6 miles per hour still water
The current flow 3 miles per hour
To find the crew's rowing rate in still water, let's call it "x", and the rate of the current, let's call it "y".
We can start by setting up a system of equations based on the given information:
(1) (x + y) * 1.5 = 13.5
(2) (x - y) * 4.5 = 13.5
Equation (1) represents the downstream trip, where the boat speed is the rowing rate in still water (x) plus the rate of the current (y), multiplied by the time it took (1.5), which equals the distance of 13.5 miles.
Equation (2) represents the upstream trip, where the boat speed is the rowing rate in still water (x) minus the rate of the current (y), multiplied by the time it took (4.5), which again equals the distance of 13.5 miles.
Now, let's solve this system of equations to find the values of x and y.
Start by simplifying equation (1):
1.5x + 1.5y = 13.5 (divide both sides by 1.5)
This simplifies to:
x + y = 9 (equation 3)
Now, let's simplify equation (2):
4.5x - 4.5y = 13.5 (divide both sides by 4.5)
This simplifies to:
x - y = 3 (equation 4)
Now, we can solve equations 3 and 4 simultaneously.

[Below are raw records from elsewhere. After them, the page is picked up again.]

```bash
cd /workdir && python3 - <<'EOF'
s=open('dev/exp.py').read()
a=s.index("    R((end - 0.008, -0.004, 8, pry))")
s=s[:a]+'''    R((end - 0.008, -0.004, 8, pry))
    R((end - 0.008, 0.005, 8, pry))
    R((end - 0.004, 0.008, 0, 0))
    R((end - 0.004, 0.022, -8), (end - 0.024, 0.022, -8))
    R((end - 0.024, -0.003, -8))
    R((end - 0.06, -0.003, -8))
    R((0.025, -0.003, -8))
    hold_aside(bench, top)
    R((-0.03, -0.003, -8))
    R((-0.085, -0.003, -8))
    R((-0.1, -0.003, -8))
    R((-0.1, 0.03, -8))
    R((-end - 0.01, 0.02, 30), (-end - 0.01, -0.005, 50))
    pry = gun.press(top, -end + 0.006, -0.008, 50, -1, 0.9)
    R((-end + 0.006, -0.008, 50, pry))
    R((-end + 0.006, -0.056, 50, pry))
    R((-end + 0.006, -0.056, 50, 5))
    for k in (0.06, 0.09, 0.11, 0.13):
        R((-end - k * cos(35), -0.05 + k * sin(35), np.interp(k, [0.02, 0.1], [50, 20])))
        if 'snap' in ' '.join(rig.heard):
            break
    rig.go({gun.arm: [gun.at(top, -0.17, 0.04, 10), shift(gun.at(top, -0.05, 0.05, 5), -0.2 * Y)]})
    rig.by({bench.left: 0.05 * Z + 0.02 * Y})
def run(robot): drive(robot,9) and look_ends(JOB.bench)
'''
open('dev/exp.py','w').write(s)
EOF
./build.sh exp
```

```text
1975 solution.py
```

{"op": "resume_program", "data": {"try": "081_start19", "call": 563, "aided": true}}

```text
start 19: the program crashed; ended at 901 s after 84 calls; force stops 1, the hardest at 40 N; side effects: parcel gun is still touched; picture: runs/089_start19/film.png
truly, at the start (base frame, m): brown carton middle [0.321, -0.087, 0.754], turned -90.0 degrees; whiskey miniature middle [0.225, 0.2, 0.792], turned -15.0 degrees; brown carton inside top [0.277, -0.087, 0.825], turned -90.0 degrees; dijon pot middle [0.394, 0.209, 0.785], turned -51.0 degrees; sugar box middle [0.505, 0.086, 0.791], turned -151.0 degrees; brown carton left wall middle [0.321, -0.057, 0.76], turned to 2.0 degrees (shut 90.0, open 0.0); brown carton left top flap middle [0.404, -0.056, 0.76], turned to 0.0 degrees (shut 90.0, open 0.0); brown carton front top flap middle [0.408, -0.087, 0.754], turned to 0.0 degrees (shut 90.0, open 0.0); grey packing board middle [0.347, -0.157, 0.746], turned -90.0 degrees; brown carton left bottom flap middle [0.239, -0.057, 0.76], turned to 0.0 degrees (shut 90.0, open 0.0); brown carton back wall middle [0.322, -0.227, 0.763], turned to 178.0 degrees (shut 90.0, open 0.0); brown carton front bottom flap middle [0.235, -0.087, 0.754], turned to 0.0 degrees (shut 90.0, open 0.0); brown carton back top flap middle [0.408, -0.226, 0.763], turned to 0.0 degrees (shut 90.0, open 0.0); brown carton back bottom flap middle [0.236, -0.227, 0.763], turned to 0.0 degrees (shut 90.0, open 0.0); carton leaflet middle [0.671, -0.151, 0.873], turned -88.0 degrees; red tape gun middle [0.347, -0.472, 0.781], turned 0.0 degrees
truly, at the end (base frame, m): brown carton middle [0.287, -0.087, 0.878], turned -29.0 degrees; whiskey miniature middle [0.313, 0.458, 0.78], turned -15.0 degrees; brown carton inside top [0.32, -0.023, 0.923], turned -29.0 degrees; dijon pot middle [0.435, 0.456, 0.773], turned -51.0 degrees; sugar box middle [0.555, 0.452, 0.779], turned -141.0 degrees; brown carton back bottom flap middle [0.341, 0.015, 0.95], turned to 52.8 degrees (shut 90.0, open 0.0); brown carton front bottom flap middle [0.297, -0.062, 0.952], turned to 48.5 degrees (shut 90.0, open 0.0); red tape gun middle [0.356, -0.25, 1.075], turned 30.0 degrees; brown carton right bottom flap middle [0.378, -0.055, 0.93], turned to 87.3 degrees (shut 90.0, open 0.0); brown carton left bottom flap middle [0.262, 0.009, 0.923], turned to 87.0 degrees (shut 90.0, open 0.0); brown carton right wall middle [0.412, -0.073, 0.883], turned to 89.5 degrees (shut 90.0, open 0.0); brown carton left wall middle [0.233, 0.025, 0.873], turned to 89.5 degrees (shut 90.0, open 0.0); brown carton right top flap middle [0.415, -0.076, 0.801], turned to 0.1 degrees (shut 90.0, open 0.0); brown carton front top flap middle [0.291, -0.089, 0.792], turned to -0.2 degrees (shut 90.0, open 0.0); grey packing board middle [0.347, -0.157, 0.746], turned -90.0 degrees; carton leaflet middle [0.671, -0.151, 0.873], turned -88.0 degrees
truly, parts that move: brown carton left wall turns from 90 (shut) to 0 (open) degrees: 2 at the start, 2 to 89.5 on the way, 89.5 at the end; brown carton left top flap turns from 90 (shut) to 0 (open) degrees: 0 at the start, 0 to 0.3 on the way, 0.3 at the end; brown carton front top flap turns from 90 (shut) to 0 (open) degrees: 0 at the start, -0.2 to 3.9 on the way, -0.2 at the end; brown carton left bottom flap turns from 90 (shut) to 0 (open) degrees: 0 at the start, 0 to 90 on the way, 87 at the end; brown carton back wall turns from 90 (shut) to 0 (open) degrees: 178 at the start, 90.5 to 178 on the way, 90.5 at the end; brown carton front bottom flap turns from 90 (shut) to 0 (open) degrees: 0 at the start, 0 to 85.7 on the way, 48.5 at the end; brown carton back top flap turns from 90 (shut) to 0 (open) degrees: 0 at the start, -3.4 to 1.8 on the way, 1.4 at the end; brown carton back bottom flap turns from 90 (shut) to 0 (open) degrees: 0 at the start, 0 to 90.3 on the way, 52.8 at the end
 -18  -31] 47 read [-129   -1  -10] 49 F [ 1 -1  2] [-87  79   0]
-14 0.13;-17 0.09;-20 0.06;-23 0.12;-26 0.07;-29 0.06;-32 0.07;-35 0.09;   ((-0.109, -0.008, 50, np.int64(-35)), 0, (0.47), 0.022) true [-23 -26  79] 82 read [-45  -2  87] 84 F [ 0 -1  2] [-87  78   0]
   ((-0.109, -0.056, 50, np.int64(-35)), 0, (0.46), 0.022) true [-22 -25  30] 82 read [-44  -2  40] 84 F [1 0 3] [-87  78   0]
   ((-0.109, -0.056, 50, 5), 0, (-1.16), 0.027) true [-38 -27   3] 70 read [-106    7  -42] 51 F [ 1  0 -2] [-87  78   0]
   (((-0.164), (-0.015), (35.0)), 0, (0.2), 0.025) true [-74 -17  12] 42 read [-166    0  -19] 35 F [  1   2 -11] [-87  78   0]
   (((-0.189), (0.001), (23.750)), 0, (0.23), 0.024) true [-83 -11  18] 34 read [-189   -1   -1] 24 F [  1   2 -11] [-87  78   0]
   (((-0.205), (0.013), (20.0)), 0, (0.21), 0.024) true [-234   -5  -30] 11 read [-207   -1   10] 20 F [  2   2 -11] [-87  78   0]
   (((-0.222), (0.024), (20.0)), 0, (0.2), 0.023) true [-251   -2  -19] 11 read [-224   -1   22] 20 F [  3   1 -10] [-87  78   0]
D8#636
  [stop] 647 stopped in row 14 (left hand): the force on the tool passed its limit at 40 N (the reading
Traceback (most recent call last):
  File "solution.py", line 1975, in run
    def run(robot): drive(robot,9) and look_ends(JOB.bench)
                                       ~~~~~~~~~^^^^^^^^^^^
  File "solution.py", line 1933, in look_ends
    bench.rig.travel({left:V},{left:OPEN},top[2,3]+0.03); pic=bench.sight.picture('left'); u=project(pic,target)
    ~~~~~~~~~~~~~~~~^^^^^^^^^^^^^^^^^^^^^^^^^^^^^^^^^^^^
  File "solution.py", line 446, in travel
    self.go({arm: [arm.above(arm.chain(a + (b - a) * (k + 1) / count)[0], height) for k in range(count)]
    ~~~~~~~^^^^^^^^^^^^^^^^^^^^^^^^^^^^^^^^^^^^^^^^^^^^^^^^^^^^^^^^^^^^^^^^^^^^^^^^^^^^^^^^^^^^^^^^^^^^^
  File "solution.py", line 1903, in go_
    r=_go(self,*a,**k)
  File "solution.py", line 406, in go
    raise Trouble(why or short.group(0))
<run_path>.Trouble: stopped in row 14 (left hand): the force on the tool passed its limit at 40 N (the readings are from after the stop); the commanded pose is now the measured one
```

First, let's solve equation 3 for x:
x = 9 - y
Next, substitute this value of x into equation 4:
(9 - y) - y = 3
Simplify the equation:
9 - 2y = 3
Move the constant to the right side:
-2y = 3 - 9
-2y = -6
Now, divide both sides by -2 to solve for y:
y = -6 / -2
y = 3
Now that we have the value of y, we can substitute it back into equation 3 to solve for x:
x + 3 = 9
Subtract 3 from both sides:
x = 6
Therefore, the crew's rowing rate in still water is 6 miles per hour, and the rate of the current is 3 miles per hour.